Saturday, Oct. 18, 2008 | San Diego native James Spring tells jaw-dropping tales through radio and the written word, and some of his best tales are his own.

Spring, a former foreign correspondent in Latin America for Cox Newspapers, has delved into the worlds of Minutemen, motorcycle racers and Tarahumara drug traffickers as an occasional radio journalist for National Public Radio. He reads fiction and reflective prose at a monthly event called DimeStories where writers are limited to three minutes onstage, which has, in turn, spawned its own radio show. But one of his best stories has never been published or aired.

Spring and a friend barely survived an ill-conceived trek through the war-ravaged jungles between Panama and Colombia. He chronicled his journey in an as-yet-unpublished book

called Crossing the Gap, which recounts his adventures and an unexpected e-mail from a British father that nearly brought Spring back to that treacherous region to find two men who had gone missing while following his path.

It was an aborted quest for redemption, said Spring, who alludes to his own dark past, a history that he shies from describing. Now living a milder existence as a marketing director, Spring is still seeking salvation through extraordinary deeds. He recently tracked down two fugitives suspected of murder in Baja California, helping to return their two daughters to the custody of their grandparents.
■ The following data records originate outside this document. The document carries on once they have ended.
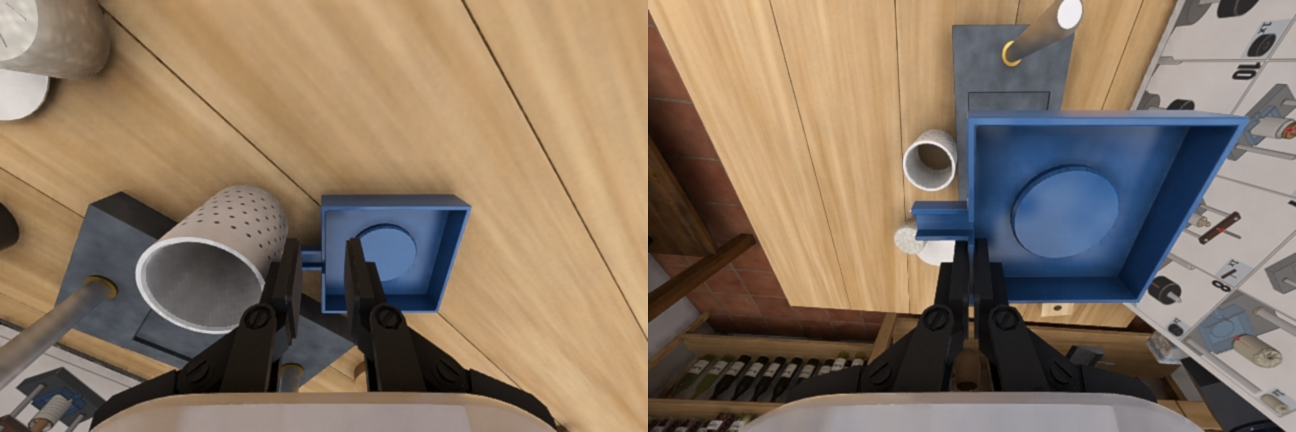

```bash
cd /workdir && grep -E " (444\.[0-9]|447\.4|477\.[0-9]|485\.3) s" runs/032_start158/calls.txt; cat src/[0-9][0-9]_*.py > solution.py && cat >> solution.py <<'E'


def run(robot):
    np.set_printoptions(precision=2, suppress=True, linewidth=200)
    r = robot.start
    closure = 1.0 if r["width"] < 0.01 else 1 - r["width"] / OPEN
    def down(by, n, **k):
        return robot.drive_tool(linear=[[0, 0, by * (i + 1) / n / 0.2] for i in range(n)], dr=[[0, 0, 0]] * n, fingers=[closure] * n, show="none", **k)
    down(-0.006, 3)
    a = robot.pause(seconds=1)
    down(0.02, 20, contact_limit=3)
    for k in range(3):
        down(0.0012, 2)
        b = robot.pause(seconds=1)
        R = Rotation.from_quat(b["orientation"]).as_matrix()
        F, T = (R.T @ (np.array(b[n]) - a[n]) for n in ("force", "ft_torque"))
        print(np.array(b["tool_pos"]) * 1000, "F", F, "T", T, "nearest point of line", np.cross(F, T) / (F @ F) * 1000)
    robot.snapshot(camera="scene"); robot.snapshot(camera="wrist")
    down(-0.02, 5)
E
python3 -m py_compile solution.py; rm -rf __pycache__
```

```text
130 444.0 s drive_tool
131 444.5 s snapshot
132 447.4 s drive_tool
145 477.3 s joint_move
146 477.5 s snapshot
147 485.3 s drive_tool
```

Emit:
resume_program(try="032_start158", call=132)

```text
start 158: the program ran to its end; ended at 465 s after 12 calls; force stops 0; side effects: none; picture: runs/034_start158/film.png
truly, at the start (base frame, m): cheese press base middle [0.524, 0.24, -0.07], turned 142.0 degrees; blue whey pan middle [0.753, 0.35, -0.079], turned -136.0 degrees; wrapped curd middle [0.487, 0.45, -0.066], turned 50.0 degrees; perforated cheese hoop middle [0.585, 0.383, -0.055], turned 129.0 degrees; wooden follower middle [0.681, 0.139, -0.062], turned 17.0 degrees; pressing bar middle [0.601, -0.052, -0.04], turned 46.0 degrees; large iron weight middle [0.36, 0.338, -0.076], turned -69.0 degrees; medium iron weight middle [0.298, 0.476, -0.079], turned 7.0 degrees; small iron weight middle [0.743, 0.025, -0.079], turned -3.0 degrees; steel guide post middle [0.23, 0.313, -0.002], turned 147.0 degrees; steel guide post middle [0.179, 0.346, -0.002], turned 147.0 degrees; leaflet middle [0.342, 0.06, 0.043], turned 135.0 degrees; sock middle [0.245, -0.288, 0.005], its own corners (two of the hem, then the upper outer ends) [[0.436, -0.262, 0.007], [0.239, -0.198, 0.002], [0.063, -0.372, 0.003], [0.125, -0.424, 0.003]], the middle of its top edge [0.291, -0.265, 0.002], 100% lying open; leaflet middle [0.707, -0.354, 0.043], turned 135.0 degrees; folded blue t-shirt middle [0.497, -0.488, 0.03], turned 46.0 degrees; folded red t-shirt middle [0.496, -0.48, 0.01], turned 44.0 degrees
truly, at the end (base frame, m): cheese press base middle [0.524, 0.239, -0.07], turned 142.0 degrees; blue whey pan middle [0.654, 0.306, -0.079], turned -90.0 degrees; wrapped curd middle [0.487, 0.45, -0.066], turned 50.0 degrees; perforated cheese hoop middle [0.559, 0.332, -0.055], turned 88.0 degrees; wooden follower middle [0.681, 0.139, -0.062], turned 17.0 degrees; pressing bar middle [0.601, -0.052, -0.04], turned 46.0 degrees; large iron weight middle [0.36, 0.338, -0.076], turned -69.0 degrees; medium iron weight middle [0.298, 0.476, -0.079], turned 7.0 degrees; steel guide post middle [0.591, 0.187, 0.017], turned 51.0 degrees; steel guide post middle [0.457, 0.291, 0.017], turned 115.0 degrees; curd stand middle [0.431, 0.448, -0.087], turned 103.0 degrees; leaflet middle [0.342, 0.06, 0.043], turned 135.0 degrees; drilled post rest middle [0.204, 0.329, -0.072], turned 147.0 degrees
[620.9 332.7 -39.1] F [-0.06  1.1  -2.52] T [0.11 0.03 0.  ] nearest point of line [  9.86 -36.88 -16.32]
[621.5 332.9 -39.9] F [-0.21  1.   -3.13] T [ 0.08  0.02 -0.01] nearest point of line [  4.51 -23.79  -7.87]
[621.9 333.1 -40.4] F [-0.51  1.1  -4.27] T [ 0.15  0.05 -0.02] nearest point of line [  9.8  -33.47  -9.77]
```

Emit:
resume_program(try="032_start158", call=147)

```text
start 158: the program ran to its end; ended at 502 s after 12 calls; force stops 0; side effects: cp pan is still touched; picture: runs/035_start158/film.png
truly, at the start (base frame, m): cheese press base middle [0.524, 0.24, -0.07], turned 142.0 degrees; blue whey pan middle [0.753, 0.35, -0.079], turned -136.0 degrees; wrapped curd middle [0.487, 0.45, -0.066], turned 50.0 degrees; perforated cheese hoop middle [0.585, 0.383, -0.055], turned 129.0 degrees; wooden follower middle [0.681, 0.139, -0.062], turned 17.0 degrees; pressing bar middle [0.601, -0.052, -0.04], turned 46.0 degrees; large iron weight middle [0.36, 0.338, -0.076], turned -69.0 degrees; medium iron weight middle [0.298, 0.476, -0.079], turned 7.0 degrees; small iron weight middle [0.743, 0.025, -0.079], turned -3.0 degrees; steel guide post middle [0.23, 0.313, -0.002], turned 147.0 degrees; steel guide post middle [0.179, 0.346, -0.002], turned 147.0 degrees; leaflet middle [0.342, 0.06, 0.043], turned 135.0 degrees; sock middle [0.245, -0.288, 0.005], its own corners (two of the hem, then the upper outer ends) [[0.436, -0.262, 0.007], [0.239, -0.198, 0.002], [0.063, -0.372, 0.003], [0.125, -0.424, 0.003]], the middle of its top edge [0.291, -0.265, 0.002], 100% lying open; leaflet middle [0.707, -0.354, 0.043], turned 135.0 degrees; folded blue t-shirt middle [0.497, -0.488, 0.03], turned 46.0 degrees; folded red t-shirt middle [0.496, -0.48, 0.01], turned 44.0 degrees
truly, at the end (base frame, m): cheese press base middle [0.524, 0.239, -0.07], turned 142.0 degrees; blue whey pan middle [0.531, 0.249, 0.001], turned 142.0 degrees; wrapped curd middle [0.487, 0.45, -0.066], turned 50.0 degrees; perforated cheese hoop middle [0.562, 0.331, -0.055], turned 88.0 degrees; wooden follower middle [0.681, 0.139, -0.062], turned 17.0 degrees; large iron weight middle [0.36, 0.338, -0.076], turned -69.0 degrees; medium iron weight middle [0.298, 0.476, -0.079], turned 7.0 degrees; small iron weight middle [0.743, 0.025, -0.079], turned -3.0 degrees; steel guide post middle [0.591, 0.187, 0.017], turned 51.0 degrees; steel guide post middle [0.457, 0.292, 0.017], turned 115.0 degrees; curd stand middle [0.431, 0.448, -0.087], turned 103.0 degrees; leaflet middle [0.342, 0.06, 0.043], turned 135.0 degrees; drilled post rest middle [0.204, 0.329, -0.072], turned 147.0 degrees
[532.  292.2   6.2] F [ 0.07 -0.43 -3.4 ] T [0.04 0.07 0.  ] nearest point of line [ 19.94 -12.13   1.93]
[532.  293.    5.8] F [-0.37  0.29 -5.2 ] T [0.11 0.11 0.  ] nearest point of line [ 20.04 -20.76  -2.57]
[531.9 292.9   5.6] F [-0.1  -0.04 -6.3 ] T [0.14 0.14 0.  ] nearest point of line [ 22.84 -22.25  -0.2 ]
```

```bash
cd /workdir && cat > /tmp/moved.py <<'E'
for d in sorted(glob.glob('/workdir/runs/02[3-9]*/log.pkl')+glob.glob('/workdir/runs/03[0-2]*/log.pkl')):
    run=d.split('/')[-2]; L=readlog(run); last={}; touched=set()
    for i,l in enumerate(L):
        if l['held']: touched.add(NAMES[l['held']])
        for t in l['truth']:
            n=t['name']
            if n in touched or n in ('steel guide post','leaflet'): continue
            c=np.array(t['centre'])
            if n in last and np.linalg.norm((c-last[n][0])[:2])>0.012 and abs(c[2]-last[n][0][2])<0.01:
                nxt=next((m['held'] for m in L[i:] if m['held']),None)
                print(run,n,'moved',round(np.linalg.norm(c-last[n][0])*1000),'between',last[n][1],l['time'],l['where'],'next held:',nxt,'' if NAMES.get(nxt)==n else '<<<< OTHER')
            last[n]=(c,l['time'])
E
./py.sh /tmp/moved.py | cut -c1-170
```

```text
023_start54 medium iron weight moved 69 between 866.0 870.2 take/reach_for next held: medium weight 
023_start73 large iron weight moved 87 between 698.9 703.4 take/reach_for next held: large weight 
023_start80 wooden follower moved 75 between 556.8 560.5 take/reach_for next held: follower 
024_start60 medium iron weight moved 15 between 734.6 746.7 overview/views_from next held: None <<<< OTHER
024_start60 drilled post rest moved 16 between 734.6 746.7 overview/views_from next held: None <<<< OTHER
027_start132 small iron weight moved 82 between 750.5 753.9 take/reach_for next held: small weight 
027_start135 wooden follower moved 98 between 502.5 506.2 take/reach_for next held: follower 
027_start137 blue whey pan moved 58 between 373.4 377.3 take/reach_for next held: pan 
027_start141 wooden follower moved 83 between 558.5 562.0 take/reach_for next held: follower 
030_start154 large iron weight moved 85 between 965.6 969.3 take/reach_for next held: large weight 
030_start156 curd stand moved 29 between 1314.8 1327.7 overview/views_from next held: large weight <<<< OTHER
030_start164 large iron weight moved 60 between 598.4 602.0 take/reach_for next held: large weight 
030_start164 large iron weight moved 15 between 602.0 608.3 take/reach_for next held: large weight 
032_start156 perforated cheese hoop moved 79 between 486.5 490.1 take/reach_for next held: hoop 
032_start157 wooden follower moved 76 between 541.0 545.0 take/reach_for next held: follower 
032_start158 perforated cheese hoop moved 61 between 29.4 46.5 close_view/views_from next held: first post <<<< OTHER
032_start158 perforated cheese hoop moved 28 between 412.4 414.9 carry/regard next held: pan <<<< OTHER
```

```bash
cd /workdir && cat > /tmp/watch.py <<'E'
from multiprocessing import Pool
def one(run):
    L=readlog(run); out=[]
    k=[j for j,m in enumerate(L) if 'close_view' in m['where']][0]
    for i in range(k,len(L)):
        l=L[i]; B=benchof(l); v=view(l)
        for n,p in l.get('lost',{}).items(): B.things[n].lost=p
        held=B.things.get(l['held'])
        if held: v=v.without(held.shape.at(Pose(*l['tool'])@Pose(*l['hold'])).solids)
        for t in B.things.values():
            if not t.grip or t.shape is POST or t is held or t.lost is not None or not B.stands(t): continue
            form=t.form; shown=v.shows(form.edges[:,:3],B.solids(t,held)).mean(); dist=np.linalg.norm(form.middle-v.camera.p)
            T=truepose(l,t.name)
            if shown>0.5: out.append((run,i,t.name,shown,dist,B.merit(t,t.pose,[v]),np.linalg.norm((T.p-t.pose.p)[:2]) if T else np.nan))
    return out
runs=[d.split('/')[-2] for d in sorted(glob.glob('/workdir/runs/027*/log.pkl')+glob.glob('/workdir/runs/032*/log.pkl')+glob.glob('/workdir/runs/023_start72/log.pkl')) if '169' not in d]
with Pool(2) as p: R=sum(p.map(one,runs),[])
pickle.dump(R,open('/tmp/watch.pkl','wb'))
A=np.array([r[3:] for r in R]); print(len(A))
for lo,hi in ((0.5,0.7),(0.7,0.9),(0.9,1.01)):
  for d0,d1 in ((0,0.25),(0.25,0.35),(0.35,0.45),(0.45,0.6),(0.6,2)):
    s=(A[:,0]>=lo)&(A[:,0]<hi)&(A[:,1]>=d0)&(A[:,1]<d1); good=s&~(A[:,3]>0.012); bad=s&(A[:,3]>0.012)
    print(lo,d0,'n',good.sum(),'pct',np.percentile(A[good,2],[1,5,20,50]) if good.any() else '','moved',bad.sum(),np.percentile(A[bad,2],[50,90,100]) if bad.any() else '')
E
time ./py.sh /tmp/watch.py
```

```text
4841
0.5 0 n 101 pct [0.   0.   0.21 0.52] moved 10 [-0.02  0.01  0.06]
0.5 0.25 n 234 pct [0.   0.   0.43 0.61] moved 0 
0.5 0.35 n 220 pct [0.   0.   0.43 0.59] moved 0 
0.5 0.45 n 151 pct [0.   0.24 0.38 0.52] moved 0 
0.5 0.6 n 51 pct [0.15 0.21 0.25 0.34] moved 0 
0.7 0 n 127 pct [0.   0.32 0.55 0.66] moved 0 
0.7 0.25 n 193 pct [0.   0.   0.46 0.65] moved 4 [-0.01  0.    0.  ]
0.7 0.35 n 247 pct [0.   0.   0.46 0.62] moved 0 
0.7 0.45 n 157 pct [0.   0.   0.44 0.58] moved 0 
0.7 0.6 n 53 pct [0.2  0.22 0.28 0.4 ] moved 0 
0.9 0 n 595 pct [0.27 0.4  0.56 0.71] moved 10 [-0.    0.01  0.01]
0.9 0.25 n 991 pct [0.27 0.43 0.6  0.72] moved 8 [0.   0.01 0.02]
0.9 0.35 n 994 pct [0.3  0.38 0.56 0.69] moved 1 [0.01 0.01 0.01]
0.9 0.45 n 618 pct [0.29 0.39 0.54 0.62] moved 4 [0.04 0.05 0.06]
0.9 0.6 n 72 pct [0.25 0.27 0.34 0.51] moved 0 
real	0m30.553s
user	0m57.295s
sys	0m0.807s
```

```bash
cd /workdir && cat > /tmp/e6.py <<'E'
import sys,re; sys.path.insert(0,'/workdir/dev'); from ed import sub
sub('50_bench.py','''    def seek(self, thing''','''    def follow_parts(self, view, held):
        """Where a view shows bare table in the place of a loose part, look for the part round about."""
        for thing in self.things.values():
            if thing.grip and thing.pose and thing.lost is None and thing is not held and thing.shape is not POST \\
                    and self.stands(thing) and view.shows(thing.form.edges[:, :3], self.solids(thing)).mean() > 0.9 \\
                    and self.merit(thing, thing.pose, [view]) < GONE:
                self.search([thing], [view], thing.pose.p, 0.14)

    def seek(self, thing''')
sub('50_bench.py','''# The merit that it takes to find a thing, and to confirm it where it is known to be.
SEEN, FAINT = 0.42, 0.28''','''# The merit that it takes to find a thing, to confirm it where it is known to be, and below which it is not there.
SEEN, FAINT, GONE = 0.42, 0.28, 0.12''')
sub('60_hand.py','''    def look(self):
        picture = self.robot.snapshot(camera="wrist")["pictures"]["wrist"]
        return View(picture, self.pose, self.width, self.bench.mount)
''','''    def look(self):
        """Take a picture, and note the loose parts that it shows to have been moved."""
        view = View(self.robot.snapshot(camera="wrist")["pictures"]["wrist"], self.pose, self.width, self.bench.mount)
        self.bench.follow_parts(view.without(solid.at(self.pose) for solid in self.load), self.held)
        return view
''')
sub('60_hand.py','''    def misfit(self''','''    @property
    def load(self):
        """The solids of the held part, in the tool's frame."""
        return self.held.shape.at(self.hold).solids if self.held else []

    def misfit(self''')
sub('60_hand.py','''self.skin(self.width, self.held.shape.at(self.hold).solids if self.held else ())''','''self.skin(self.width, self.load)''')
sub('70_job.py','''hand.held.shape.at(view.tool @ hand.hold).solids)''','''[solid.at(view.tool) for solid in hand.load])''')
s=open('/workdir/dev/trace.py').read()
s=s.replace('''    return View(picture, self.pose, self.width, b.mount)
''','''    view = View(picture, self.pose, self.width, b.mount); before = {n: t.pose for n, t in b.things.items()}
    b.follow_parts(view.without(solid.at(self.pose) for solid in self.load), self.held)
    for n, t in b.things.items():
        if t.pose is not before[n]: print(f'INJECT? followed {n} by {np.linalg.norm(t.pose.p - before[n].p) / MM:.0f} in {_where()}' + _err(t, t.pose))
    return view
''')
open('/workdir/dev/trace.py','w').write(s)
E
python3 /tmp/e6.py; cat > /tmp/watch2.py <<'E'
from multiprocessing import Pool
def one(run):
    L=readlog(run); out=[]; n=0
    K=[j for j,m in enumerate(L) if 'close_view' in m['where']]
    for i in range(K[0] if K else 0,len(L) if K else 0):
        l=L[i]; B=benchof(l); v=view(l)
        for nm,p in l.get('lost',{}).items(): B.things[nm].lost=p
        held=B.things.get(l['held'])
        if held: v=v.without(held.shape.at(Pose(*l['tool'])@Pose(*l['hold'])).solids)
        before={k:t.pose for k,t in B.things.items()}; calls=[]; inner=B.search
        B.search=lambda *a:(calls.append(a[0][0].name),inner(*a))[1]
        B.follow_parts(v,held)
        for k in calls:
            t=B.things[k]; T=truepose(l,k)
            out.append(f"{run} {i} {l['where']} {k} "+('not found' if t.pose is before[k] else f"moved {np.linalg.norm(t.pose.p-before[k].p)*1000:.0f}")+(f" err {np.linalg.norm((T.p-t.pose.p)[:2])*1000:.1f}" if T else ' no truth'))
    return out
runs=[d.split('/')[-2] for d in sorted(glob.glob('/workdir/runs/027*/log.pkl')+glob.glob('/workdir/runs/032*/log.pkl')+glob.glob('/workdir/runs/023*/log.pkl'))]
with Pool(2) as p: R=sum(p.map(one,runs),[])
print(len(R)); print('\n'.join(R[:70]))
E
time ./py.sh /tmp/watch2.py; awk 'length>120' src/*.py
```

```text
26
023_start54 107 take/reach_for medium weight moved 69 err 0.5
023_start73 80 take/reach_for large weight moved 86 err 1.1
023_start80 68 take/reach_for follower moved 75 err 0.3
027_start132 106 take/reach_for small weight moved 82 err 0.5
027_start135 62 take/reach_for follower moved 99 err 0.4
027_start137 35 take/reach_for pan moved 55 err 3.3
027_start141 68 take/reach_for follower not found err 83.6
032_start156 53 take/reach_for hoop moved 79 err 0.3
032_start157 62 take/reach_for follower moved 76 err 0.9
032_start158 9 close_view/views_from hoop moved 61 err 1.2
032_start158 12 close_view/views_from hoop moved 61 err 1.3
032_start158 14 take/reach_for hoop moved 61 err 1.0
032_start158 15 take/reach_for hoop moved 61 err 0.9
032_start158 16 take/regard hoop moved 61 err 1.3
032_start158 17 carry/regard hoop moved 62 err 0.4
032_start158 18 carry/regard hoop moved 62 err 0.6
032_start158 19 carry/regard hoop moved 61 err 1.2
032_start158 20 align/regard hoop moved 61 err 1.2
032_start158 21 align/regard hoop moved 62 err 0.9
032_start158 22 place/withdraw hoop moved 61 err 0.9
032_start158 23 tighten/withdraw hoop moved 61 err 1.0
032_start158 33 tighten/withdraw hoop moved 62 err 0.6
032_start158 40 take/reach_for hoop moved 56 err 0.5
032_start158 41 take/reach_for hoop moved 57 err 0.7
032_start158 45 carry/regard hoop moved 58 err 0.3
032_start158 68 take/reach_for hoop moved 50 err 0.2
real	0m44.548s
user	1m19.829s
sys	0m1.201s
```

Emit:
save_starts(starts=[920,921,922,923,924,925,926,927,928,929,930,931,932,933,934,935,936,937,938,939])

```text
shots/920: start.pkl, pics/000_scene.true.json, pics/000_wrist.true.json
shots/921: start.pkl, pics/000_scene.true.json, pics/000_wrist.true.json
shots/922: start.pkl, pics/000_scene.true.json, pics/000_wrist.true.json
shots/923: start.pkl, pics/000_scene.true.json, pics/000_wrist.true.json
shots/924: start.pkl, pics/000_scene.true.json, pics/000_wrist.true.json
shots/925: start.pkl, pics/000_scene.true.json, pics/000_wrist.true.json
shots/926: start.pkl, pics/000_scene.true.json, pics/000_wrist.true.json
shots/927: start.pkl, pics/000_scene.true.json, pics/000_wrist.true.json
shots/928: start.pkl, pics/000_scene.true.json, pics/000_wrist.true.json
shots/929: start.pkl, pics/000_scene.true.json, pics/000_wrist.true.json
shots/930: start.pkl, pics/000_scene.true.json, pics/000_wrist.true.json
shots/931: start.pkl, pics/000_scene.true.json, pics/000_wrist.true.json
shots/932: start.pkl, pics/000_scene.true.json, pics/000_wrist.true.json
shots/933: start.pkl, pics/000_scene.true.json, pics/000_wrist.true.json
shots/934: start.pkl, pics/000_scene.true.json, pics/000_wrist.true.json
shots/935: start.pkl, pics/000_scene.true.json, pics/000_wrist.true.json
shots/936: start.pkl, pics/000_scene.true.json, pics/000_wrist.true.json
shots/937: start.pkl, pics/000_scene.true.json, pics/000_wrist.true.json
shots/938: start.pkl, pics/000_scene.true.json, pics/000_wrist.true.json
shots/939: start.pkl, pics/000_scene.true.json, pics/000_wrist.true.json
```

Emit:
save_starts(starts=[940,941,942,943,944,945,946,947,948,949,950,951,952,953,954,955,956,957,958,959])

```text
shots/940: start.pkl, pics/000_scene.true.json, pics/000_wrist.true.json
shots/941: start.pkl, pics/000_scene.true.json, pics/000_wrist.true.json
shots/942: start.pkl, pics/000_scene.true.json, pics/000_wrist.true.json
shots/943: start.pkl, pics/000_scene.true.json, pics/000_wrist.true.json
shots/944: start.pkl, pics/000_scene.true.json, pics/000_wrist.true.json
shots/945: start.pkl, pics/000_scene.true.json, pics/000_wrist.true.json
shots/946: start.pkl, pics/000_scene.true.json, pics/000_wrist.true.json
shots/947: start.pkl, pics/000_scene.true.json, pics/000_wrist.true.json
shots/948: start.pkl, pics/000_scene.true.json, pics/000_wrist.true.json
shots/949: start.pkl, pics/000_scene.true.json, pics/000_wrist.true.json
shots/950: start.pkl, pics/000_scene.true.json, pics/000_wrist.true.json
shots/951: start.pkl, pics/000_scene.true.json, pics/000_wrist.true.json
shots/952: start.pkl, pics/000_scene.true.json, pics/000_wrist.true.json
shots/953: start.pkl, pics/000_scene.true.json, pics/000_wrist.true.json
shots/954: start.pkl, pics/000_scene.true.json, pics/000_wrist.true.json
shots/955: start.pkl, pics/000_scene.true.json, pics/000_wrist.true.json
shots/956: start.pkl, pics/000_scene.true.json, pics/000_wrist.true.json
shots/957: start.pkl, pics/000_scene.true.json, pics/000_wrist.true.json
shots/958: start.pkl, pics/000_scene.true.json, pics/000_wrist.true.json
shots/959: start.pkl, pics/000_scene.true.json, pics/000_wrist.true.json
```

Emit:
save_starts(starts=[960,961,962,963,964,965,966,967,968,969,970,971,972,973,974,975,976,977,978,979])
Spring joined us to talk about getting captured by indigenous tribes, mixing with the Minutemen, cutting out the adjectives and redemption.

Tell me about the jungle that separates Panama and Colombia — the Darien Gap.

The Darien Gap is about a 75-mile long stretch of just untamed and largely uncharted jungle. If you look at any of the charts that have been created of the area, vast swatches say “Information Unavailable” or “Topographical Data Unreliable.” It shifts and changes. There’s a lot of swamps. And it’s also changed because a lot of the villages that have been written onto the charts no longer exist. It’s a very difficult, impenetrable jungle just for its natural resources, but then on top of that you add a civil war in Colombia that has now spilled over the border into Panama.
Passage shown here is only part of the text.